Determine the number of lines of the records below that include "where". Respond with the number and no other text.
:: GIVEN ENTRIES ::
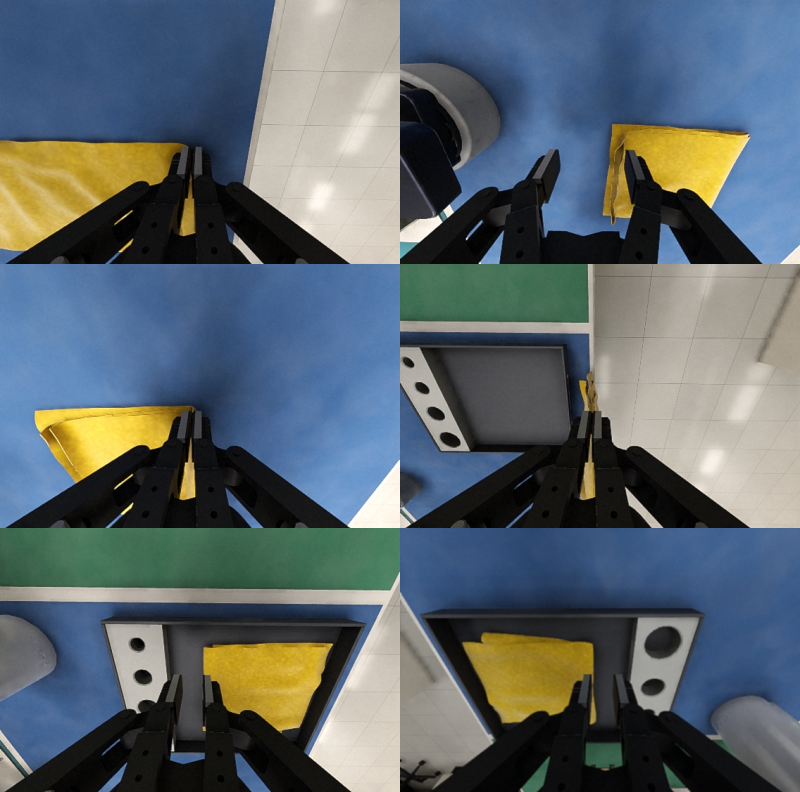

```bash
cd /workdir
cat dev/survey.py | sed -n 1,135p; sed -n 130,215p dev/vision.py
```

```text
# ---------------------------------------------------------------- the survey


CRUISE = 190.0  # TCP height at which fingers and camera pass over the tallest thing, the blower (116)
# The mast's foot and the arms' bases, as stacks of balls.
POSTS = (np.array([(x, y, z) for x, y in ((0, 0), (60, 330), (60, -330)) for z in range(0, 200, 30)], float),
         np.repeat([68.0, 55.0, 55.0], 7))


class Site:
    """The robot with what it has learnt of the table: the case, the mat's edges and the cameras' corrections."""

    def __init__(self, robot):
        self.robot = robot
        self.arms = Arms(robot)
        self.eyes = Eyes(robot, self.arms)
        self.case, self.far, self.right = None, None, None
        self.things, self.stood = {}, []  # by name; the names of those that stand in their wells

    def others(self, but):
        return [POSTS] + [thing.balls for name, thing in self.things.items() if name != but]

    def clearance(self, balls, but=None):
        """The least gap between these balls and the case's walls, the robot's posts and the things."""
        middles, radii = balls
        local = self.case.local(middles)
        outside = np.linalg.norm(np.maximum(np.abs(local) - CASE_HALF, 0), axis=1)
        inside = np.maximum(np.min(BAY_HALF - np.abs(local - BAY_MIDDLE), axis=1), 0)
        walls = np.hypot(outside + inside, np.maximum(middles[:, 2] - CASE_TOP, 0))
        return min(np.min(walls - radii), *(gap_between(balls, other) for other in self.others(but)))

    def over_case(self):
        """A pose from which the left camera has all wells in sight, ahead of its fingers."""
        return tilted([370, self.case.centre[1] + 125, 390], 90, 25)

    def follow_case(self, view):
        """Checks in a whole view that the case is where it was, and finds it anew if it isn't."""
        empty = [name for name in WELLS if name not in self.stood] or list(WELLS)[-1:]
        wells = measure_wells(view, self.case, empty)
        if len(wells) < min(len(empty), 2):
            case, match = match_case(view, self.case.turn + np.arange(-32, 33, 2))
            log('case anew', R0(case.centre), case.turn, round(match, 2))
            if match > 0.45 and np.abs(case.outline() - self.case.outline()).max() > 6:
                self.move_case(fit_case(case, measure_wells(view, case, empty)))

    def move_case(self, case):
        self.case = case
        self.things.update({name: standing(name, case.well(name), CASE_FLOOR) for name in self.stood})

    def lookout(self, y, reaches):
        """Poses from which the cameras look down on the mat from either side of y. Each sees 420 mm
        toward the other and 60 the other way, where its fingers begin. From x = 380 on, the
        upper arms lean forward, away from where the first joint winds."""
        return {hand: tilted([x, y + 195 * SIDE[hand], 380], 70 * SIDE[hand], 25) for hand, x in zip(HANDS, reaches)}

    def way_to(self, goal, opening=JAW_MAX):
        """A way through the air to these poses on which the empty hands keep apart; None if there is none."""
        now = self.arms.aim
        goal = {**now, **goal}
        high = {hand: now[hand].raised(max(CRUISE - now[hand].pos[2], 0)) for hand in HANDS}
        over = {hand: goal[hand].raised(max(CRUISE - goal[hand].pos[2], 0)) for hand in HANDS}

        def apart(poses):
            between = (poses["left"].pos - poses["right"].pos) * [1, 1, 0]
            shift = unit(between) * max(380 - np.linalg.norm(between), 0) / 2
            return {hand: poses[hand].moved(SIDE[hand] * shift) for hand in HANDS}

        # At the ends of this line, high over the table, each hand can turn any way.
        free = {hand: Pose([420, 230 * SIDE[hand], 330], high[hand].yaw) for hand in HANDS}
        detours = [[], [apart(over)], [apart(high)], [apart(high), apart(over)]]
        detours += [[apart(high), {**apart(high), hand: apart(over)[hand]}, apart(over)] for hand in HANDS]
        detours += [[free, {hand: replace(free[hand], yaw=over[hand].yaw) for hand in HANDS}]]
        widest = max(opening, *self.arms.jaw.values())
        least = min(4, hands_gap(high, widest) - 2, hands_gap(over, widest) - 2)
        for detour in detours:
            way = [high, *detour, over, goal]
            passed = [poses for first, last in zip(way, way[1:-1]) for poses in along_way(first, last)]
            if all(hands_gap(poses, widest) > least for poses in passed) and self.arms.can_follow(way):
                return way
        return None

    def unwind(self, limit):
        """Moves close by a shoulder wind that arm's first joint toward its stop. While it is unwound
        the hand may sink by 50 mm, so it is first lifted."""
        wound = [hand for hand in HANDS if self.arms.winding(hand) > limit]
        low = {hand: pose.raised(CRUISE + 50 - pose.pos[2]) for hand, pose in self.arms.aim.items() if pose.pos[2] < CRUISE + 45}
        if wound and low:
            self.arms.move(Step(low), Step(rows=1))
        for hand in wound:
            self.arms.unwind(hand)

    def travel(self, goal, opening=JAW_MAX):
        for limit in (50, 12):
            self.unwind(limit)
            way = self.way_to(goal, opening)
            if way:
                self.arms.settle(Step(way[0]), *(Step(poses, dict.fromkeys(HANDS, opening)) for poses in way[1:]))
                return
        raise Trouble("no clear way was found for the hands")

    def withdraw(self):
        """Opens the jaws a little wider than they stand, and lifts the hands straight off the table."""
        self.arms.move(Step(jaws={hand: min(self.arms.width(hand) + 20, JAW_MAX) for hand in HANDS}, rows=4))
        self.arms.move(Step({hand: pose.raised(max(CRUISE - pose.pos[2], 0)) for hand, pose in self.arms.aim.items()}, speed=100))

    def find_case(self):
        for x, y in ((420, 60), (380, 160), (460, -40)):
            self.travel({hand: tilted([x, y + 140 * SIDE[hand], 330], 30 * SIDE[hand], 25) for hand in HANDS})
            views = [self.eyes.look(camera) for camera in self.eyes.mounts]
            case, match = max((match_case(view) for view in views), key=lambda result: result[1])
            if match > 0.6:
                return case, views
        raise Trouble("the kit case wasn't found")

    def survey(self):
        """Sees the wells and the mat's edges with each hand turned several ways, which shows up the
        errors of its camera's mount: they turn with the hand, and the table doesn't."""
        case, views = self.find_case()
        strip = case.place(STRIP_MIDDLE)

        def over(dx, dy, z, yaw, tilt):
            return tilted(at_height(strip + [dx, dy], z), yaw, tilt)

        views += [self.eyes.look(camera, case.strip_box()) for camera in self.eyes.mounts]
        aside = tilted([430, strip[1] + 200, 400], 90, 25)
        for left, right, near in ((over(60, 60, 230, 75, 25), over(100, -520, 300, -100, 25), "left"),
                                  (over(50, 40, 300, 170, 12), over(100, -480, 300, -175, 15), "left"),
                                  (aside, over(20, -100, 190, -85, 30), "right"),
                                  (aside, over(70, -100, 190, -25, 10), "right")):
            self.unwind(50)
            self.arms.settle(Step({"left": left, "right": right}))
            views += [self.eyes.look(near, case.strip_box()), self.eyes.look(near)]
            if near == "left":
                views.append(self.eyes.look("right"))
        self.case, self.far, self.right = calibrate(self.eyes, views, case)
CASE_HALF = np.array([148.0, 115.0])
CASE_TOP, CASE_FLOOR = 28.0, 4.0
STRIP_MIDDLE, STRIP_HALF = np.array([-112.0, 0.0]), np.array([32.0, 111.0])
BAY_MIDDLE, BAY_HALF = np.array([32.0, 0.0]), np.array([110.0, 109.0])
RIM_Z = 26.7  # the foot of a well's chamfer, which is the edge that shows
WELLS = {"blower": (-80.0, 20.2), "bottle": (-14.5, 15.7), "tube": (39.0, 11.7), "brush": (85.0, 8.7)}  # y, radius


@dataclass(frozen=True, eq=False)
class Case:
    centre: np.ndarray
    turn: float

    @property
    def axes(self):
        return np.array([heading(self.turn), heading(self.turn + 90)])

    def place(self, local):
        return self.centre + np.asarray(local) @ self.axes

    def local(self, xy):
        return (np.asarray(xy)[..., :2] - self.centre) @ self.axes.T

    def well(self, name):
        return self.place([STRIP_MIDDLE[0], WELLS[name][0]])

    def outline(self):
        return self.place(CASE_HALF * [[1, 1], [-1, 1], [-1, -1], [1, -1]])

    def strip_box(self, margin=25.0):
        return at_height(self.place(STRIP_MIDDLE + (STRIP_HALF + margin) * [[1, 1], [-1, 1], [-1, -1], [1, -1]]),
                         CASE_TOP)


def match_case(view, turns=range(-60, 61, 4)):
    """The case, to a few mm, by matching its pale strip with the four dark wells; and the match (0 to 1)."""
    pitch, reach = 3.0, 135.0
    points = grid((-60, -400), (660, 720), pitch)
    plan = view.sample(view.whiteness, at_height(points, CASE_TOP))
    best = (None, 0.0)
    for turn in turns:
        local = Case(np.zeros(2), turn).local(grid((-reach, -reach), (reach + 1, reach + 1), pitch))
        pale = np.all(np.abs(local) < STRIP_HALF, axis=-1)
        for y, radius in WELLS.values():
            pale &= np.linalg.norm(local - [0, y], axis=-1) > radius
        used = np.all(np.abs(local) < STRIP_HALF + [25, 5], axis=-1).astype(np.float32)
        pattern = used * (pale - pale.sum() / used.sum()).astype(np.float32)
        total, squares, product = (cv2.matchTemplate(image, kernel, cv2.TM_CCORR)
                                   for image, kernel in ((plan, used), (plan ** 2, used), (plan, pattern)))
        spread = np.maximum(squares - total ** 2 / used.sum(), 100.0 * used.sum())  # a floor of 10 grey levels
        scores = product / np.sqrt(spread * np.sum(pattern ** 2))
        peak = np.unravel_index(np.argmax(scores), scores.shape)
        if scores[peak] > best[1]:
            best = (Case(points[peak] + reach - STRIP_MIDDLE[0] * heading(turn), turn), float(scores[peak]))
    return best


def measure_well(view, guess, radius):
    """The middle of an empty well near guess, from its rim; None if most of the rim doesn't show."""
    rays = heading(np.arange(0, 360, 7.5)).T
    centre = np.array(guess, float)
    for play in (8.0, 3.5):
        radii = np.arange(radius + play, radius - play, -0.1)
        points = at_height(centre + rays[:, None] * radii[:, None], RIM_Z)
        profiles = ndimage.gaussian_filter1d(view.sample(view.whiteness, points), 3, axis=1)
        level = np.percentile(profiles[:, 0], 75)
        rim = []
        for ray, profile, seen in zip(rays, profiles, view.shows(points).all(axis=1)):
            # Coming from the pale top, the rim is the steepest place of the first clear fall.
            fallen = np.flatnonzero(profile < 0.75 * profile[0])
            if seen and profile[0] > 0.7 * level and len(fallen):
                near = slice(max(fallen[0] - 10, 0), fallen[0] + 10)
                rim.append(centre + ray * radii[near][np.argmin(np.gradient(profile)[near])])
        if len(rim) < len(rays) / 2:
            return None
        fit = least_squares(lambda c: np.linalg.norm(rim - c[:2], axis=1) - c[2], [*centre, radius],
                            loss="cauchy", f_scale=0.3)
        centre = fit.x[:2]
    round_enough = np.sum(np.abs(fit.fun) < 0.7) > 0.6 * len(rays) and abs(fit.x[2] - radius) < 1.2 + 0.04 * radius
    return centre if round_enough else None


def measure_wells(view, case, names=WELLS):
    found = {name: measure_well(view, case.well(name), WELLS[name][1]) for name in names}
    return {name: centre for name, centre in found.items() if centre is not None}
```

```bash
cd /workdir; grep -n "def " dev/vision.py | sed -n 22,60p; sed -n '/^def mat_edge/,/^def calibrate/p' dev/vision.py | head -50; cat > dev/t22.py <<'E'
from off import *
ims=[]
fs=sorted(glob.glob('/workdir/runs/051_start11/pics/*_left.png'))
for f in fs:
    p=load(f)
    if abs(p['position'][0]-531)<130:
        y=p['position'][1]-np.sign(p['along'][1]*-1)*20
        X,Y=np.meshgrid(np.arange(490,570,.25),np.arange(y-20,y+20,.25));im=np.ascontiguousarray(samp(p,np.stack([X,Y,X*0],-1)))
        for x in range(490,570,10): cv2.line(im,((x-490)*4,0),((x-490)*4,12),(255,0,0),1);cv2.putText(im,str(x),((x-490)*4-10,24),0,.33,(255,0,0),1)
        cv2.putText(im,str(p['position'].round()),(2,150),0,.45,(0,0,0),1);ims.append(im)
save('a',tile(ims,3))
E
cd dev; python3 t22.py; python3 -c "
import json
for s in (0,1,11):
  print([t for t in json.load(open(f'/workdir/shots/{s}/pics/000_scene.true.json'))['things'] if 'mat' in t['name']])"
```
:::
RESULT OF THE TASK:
3